Patricia Monterroso. Israel Mudarra es natural de Almodóvar del Río, municipio que le ha visto crecer como persona y también como deportista y que ahora le ha hecho un reconocimiento a su trayectoria otorgándole el VIII Trofeo Kiko Pastor.
“Es un orgullo para mí que mi pueblo reconozca mis méritos deportivos”, apunta Mudarra en una entrevista a Córdoba Buenas Noticias. “Tengo varios trofeos pero siempre, el más emocionante, es el aquel que te entrega tu gente, los que te conocen, para reconocer tus triunfos”.

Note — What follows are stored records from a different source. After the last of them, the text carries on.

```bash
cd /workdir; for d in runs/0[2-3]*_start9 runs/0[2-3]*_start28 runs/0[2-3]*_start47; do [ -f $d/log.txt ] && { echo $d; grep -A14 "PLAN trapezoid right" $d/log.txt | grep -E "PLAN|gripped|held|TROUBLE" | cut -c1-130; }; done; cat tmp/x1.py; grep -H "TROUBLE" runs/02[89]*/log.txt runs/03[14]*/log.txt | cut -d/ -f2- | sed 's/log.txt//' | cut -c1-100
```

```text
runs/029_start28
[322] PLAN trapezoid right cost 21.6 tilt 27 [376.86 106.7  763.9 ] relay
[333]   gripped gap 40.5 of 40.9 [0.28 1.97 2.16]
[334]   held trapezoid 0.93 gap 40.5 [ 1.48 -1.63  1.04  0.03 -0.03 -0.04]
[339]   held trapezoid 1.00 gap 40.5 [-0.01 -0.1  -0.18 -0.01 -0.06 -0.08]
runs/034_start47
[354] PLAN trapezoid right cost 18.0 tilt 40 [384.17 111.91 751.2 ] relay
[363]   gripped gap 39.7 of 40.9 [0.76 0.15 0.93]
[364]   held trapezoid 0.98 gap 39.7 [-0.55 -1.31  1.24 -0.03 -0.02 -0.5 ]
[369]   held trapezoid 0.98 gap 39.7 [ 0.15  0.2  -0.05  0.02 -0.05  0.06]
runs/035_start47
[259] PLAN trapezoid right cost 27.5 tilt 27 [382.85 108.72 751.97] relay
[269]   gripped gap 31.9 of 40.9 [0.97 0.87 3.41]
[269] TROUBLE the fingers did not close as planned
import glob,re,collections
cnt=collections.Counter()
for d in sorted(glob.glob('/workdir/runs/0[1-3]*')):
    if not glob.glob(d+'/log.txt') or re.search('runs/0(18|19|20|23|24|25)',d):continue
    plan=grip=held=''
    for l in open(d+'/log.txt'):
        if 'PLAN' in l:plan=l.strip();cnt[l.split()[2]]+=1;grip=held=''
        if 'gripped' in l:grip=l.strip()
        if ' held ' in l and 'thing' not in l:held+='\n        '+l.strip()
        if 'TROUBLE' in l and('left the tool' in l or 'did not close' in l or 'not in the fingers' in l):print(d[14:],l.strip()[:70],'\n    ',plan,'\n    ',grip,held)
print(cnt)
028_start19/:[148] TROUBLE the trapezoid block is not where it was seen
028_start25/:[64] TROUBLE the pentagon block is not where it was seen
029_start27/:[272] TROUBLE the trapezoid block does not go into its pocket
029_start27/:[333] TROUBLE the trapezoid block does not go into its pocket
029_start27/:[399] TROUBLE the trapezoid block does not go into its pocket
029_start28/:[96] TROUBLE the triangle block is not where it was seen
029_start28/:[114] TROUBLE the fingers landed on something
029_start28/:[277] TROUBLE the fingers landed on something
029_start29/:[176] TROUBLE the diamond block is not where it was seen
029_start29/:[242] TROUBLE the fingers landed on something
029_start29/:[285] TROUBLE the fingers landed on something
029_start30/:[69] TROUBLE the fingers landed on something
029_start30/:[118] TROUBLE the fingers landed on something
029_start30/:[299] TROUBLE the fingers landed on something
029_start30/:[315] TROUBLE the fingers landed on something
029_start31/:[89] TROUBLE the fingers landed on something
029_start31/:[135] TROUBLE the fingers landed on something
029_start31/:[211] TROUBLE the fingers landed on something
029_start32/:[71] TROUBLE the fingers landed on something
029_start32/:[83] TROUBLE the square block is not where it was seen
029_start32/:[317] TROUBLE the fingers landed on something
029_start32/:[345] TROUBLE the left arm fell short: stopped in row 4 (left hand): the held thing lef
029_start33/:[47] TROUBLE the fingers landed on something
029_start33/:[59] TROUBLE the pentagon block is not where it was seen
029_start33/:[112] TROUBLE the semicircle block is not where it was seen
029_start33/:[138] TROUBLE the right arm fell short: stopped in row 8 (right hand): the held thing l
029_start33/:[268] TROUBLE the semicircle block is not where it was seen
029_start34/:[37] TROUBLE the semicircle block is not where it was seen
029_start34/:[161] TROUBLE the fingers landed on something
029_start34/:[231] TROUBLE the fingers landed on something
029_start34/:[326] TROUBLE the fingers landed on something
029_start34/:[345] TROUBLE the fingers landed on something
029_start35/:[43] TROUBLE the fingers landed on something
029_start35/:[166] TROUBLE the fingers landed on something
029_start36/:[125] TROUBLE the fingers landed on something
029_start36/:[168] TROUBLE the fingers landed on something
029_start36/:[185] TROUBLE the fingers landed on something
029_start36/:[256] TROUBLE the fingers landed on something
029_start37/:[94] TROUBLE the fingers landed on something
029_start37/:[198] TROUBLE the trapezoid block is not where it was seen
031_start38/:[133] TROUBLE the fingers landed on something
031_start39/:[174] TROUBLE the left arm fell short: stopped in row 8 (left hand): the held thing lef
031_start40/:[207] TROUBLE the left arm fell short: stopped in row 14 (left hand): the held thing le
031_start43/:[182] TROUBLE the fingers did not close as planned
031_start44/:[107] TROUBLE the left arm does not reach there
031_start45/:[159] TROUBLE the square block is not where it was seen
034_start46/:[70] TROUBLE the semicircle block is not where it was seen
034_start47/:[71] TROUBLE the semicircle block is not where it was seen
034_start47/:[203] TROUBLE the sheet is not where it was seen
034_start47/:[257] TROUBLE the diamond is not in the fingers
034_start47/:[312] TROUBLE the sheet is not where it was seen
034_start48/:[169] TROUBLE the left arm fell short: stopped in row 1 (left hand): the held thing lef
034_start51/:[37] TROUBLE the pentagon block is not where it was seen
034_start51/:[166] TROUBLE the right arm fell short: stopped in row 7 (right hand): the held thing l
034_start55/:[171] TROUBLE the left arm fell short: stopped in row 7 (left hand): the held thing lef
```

Con pocos años dedicados al ciclismo de montaña, Mudarra ya ha conseguido un gran número de victorias.
Israel Mudarra tiene ahora 37 años “pero son pocos los que llevo inmerso en el ciclismo de montaña”, explica el cuco. “Yo antes corría a pie pero una lesión me impidió seguir con el atletismo. El médico me recomendó que para mejorar la lesión practicara bicicleta”.
Y es así como nace un campeón del MTB o, como él mismo se describe, un “gran enfermo” del MTB. “Empecé cogiendo la bici dos días en semana pero poco a poco me fui enganchando a este deporte hasta que acabé subido a la bici casi toda la semana”, cuenta Israel.
Y de una prescripción médica a una vida dedicada al ciclismo de montaña. “Llevo compitiendo en torno a cinco o seis años”, aclara el ciclista, quien pasó de un paseo en bicicleta unas cuantas horas a la semana semana a competir a nivel Provincial, Regional y, finalmente, Nacional. En la modestia de una persona deportiva, Israel Mudarra quita importancia a los méritos y logros obtenidos. “Al año consigo unas cinco o seis victorias, ya tengo varios podios, pero eso no es nada”.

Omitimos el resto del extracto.